USW members learn from EMT pioneer during Black History Month webinar

John Moon was responsible for many “firsts” of ambulatory care, including being the first Emergency Medical Technician (EMT) to intubate a person in the field. He and his co-workers accomplished this and much more while serving with the Freedom House Ambulance Service, the first emergency medical service in the United States to be staffed by paramedics with medical training beyond basic first aid.

USW members had the chance to hear directly from Moon on Tues., Feb. 21, during a special Black History Month “Teaching Tuesday” organized by the USW Health Care Workers Council and the Education and Membership Development department.

The webinar featured a screening of the WQED documentary “Freedom House Ambulance: The First Responders,” produced by Annette Banks, who also joined the evening’s discussion.

Moon expressed his gratitude for being able to participate in the film and keep the legacy of Freedom House alive.

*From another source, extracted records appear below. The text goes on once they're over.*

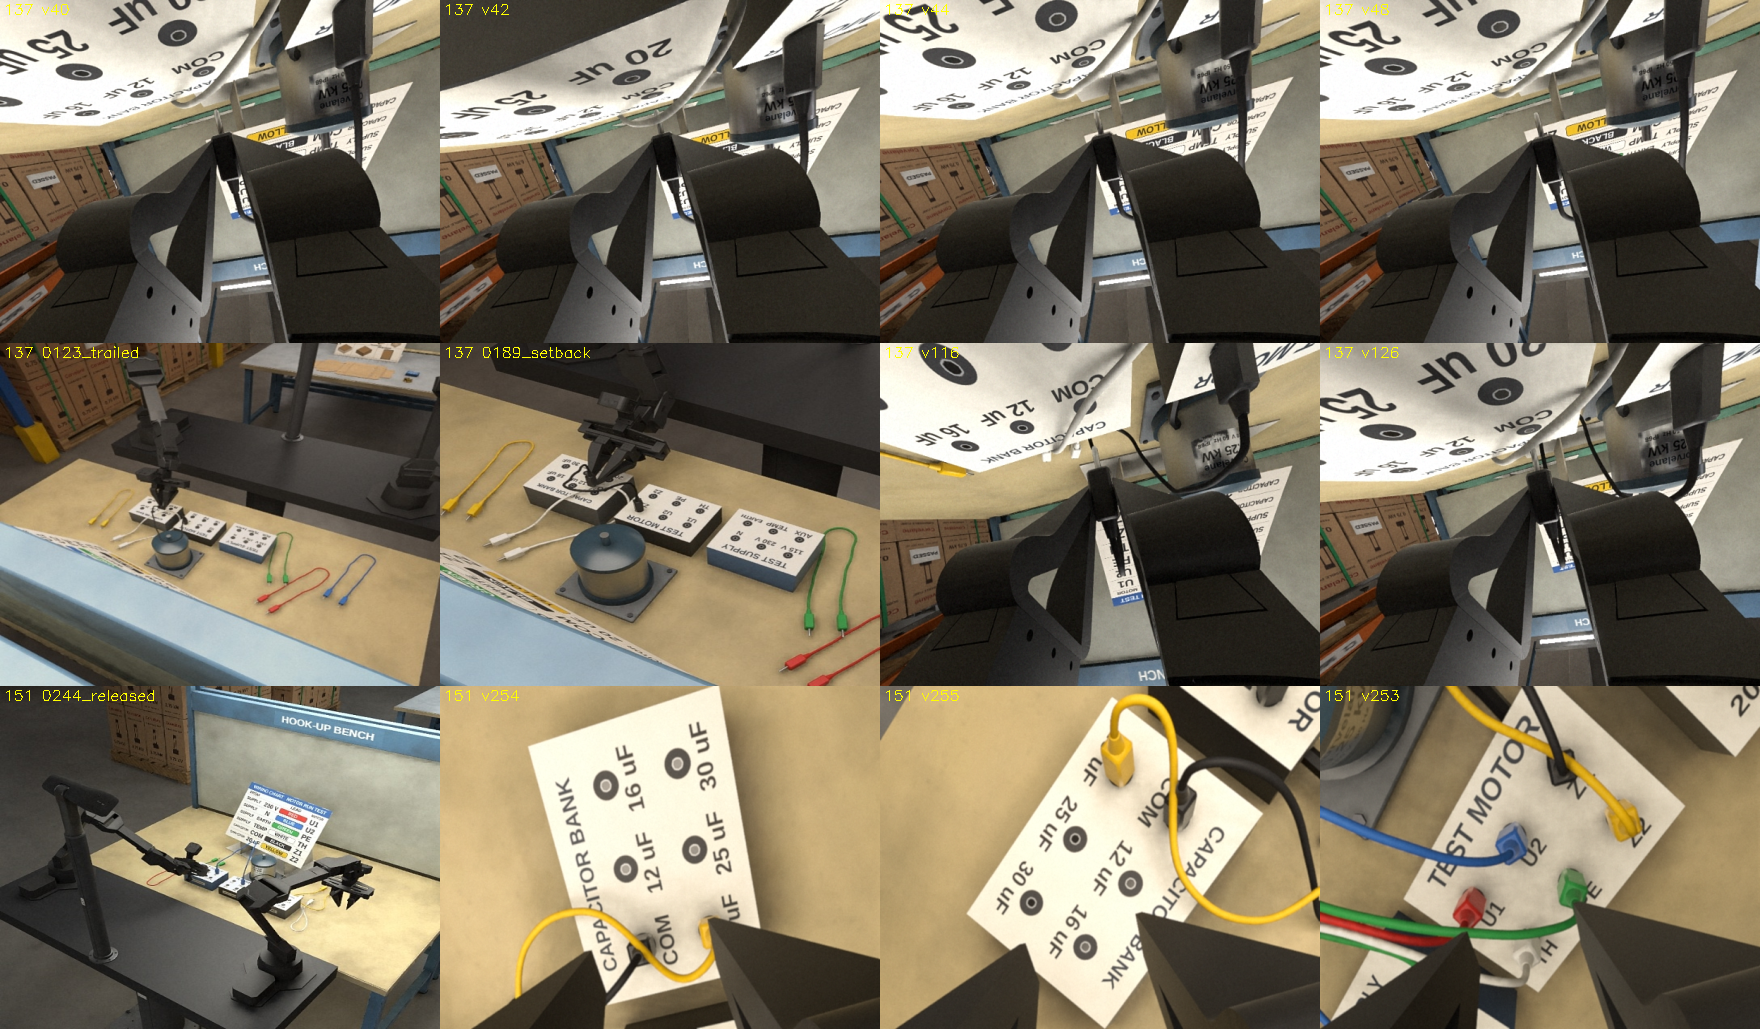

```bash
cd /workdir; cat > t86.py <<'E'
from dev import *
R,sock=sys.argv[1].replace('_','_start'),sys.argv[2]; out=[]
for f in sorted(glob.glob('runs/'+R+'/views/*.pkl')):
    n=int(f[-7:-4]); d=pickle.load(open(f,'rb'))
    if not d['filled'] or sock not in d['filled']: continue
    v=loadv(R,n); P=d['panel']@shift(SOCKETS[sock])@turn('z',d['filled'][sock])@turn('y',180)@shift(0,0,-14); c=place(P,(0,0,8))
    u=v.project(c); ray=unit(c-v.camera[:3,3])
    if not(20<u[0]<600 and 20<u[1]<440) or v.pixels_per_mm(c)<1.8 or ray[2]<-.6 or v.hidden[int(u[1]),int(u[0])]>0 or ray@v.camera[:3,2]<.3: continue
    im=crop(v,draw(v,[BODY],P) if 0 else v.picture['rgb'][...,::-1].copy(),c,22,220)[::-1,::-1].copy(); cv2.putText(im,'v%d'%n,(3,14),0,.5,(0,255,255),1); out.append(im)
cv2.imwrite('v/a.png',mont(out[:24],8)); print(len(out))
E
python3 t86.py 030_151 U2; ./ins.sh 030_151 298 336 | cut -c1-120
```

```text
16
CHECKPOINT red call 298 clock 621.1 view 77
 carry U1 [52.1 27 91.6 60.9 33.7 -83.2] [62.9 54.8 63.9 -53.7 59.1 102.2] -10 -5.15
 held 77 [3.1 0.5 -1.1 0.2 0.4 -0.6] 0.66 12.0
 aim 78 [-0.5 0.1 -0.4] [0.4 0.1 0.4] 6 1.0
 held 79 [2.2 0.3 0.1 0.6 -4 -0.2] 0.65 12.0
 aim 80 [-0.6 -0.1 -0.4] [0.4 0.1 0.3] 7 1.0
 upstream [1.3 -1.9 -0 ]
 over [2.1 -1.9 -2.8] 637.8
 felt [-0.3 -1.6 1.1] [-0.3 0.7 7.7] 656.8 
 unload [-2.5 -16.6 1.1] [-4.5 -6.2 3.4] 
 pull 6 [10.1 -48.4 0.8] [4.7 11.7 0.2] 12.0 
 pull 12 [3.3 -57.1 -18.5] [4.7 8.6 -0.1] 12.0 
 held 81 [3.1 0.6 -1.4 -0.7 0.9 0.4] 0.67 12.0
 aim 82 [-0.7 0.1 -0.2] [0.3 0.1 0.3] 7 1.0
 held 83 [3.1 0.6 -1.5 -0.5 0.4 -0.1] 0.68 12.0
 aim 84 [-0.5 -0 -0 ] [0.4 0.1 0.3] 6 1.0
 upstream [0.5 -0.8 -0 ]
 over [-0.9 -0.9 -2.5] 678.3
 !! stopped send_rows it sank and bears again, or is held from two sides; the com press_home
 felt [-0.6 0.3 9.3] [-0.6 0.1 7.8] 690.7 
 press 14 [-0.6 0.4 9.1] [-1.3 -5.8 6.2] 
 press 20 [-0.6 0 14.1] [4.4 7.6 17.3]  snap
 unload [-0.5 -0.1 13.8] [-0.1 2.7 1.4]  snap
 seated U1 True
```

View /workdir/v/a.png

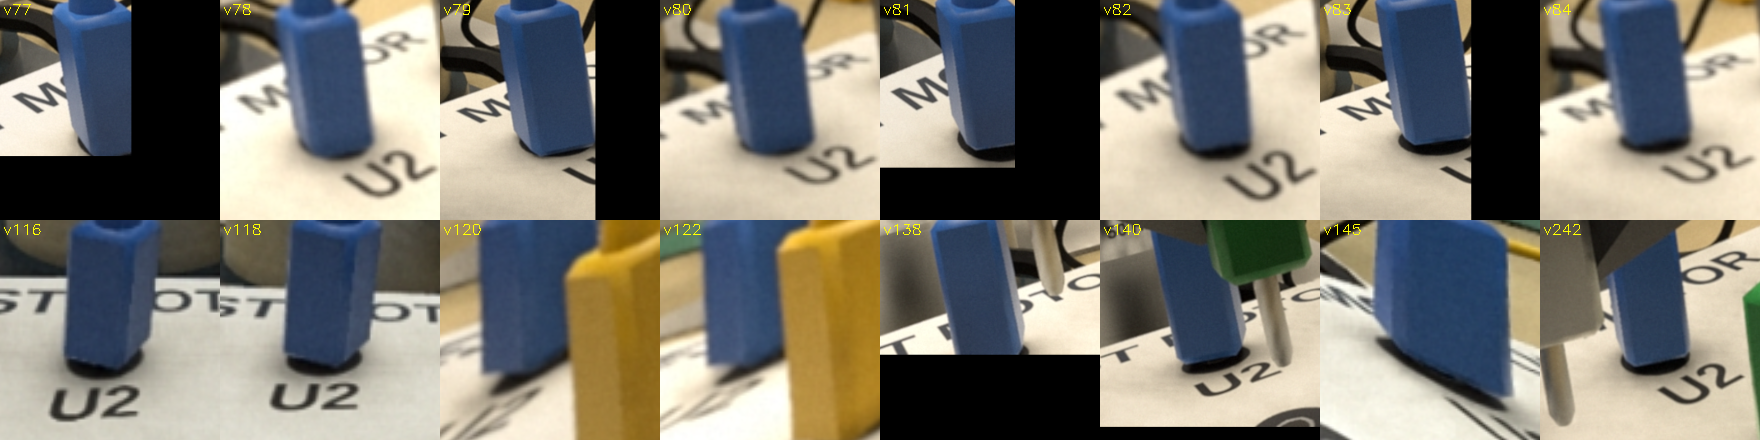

“I am still in awe of how so far ahead of our time we were during that era,” said Moon. “It really makes my heart smile. I’m emotional about it even now.”

Founded in 1967 to serve the predominantly Black residents of the Hill District in Pittsburgh, Pennsylvania, the majority of Freedom House staff were Black workers. The ambulance service broke medical ground by training its personnel in previously unheard-of standards of emergency medical care for patients en route to hospitals.

Despite their immaculate record, Freedom House Ambulance Service's request to expand their contract with the city to cover additional parts of Pittsburgh was denied by Mayor Peter Flaherty.

In 1974, the mayor announced plans for a citywide ambulance system to be staffed by police officers trained as paramedics. At the end of the year, he then announced the creation of a citywide ambulance service to be staffed by non-police paramedics and the end of the contract with Freedom House.

Moon was one of the few Black EMTs who joined the city’s ambulatory service, as many were pushed out, and he experienced discrimination daily on the job.

“I had to step up my game and make sure I was not systematically eliminated,” said Moon, who retired in 2009 as assistant chief of Pittsburgh’s EMS. “We weren’t wanted there.”

Amber Stoer, who works as an EMT in California and serves as recording secretary of USW Local 12911, also joined the webinar and spoke on her own experiences facing systemic barriers in the field. She said being a woman in EMS comes with extra challenges, from workplace discrimination to difficulties with returning to work after having a child.

“When I first started, I had a manager tell me I wouldn’t go anywhere,” said Stoer. “I told him that eventually, workers would come to me for help before they came to him, and that’s exactly what happened.”

Stoer also noted that when she took her first EMT training 14 years ago, she learned about the history of the field, including the pioneers of Freedom House.

“It’s really empowering to come full circle and be able to hear from you like this,” she told Moon. “This is all really inspiring.”

USW Vice President at Large Roxanne Brown also helped moderate the evening’s panel and ended the conversation with a look toward the future and a nod to Moon’s historical, community-based work during a time of severe inequality and police brutality.

“It gives me hope to listen to what you’re saying because the same genius you all displayed that derived from need is the same kind of genius that I hope will strike today in the communities all across the country that are still in disrepair and in need of resources,” said Brown.